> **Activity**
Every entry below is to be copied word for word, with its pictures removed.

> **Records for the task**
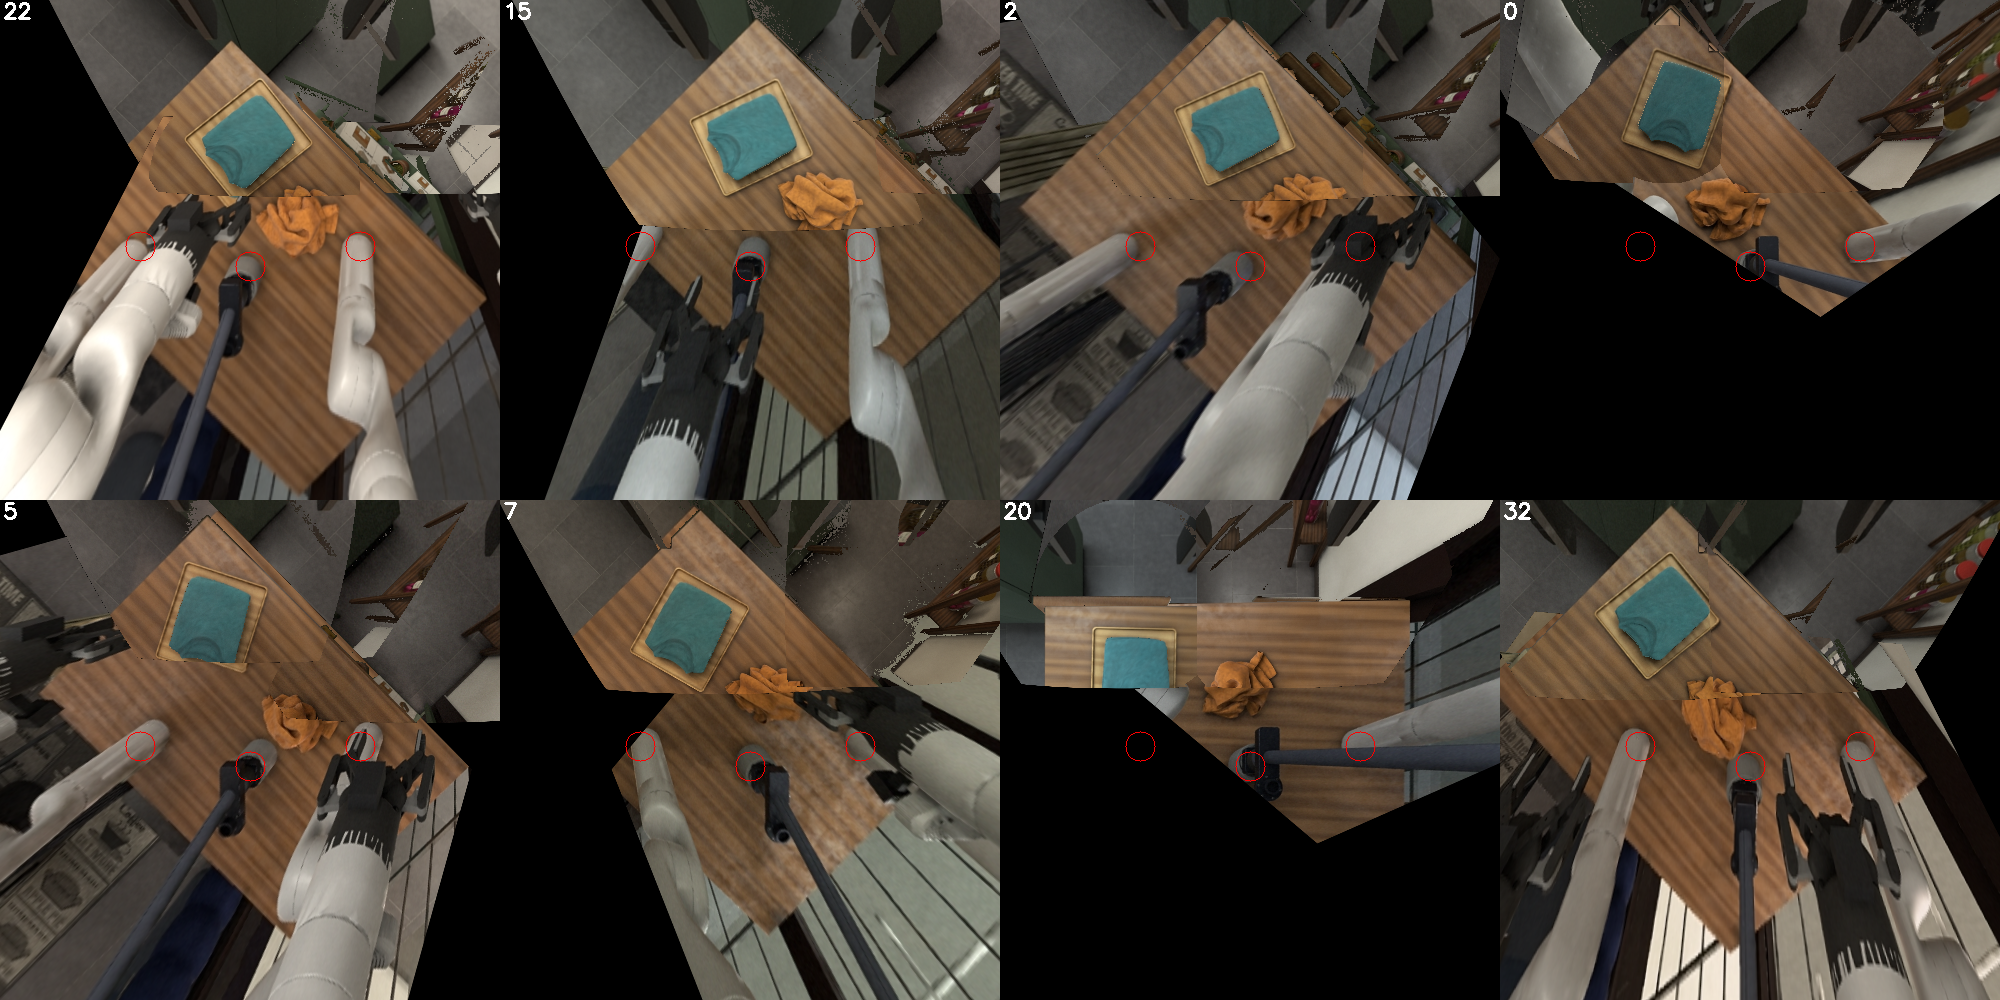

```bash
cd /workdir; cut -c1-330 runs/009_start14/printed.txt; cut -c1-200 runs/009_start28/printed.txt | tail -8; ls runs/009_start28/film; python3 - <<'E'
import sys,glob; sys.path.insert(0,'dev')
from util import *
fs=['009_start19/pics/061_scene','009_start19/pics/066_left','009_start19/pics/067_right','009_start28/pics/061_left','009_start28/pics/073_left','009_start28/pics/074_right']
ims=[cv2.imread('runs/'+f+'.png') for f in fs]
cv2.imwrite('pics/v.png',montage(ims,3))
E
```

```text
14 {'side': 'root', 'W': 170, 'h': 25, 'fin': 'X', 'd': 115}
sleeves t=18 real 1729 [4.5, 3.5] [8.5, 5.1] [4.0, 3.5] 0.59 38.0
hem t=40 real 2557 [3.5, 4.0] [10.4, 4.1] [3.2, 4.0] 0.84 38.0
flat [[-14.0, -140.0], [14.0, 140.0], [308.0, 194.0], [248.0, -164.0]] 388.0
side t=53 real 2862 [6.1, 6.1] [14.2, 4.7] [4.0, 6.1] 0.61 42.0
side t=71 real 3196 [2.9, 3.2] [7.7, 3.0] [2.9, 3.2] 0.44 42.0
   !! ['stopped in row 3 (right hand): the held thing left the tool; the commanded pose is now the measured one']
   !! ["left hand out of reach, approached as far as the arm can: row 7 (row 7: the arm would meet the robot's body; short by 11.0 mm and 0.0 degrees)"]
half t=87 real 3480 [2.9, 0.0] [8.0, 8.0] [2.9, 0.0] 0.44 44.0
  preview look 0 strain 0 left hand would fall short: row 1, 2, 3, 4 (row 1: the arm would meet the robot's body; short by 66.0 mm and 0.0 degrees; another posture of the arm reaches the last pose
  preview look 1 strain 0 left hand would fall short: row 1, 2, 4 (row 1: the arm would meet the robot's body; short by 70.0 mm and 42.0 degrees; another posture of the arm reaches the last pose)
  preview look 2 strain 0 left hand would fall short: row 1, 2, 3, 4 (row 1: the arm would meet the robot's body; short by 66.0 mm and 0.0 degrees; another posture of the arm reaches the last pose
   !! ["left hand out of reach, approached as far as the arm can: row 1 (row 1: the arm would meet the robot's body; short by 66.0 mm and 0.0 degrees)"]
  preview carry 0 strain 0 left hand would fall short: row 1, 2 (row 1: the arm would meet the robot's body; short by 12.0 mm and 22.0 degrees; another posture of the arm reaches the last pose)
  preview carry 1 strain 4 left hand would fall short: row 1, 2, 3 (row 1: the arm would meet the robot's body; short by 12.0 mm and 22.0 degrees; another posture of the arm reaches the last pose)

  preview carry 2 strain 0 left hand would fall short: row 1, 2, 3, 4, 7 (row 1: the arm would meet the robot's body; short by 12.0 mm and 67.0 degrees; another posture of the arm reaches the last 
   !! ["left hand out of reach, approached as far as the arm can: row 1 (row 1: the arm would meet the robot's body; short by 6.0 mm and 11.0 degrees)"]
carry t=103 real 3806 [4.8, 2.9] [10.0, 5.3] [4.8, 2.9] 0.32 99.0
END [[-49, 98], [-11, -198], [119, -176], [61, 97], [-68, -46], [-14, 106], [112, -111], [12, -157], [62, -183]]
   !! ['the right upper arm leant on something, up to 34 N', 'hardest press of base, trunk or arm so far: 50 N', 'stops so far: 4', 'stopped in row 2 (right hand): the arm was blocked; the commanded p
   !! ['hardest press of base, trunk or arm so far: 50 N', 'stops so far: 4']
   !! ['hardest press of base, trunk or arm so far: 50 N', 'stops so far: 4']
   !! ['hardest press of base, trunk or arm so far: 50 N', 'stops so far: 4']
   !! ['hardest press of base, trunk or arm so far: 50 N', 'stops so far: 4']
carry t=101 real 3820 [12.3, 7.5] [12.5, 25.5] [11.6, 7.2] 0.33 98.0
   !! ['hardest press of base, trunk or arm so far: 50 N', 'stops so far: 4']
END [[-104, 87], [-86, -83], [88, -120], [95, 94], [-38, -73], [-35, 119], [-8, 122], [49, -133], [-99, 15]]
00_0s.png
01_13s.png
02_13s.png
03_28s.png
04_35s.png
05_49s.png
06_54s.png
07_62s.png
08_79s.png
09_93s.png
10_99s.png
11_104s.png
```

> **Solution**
```bash
cd /workdir; cut -c1-330 runs/009_start14/printed.txt; cut -c1-200 runs/009_start28/printed.txt | tail -8; ls runs/009_start28/film; python3 - <<'E'
import sys,glob; sys.path.insert(0,'dev')
from util import *
fs=['009_start19/pics/061_scene','009_start19/pics/066_left','009_start19/pics/067_right','009_start28/pics/061_left','009_start28/pics/073_left','009_start28/pics/074_right']
ims=[cv2.imread('runs/'+f+'.png') for f in fs]
cv2.imwrite('pics/v.png',montage(ims,3))
E
```

```text
14 {'side': 'root', 'W': 170, 'h': 25, 'fin': 'X', 'd': 115}
sleeves t=18 real 1729 [4.5, 3.5] [8.5, 5.1] [4.0, 3.5] 0.59 38.0
hem t=40 real 2557 [3.5, 4.0] [10.4, 4.1] [3.2, 4.0] 0.84 38.0
flat [[-14.0, -140.0], [14.0, 140.0], [308.0, 194.0], [248.0, -164.0]] 388.0
side t=53 real 2862 [6.1, 6.1] [14.2, 4.7] [4.0, 6.1] 0.61 42.0
side t=71 real 3196 [2.9, 3.2] [7.7, 3.0] [2.9, 3.2] 0.44 42.0
   !! ['stopped in row 3 (right hand): the held thing left the tool; the commanded pose is now the measured one']
   !! ["left hand out of reach, approached as far as the arm can: row 7 (row 7: the arm would meet the robot's body; short by 11.0 mm and 0.0 degrees)"]
half t=87 real 3480 [2.9, 0.0] [8.0, 8.0] [2.9, 0.0] 0.44 44.0
  preview look 0 strain 0 left hand would fall short: row 1, 2, 3, 4 (row 1: the arm would meet the robot's body; short by 66.0 mm and 0.0 degrees; another posture of the arm reaches the last pose
  preview look 1 strain 0 left hand would fall short: row 1, 2, 4 (row 1: the arm would meet the robot's body; short by 70.0 mm and 42.0 degrees; another posture of the arm reaches the last pose)
  preview look 2 strain 0 left hand would fall short: row 1, 2, 3, 4 (row 1: the arm would meet the robot's body; short by 66.0 mm and 0.0 degrees; another posture of the arm reaches the last pose
   !! ["left hand out of reach, approached as far as the arm can: row 1 (row 1: the arm would meet the robot's body; short by 66.0 mm and 0.0 degrees)"]
  preview carry 0 strain 0 left hand would fall short: row 1, 2 (row 1: the arm would meet the robot's body; short by 12.0 mm and 22.0 degrees; another posture of the arm reaches the last pose)
  preview carry 1 strain 4 left hand would fall short: row 1, 2, 3 (row 1: the arm would meet the robot's body; short by 12.0 mm and 22.0 degrees; another posture of the arm reaches the last pose)

  preview carry 2 strain 0 left hand would fall short: row 1, 2, 3, 4, 7 (row 1: the arm would meet the robot's body; short by 12.0 mm and 67.0 degrees; another posture of the arm reaches the last 
   !! ["left hand out of reach, approached as far as the arm can: row 1 (row 1: the arm would meet the robot's body; short by 6.0 mm and 11.0 degrees)"]
carry t=103 real 3806 [4.8, 2.9] [10.0, 5.3] [4.8, 2.9] 0.32 99.0
END [[-49, 98], [-11, -198], [119, -176], [61, 97], [-68, -46], [-14, 106], [112, -111], [12, -157], [62, -183]]
   !! ['the right upper arm leant on something, up to 34 N', 'hardest press of base, trunk or arm so far: 50 N', 'stops so far: 4', 'stopped in row 2 (right hand): the arm was blocked; the commanded p
   !! ['hardest press of base, trunk or arm so far: 50 N', 'stops so far: 4']
   !! ['hardest press of base, trunk or arm so far: 50 N', 'stops so far: 4']
   !! ['hardest press of base, trunk or arm so far: 50 N', 'stops so far: 4']
   !! ['hardest press of base, trunk or arm so far: 50 N', 'stops so far: 4']
carry t=101 real 3820 [12.3, 7.5] [12.5, 25.5] [11.6, 7.2] 0.33 98.0
   !! ['hardest press of base, trunk or arm so far: 50 N', 'stops so far: 4']
END [[-104, 87], [-86, -83], [88, -120], [95, 94], [-38, -73], [-35, 119], [-8, 122], [49, -133], [-99, 15]]
00_0s.png
01_13s.png
02_13s.png
03_28s.png
04_35s.png
05_49s.png
06_54s.png
07_62s.png
08_79s.png
09_93s.png
10_99s.png
11_104s.png
```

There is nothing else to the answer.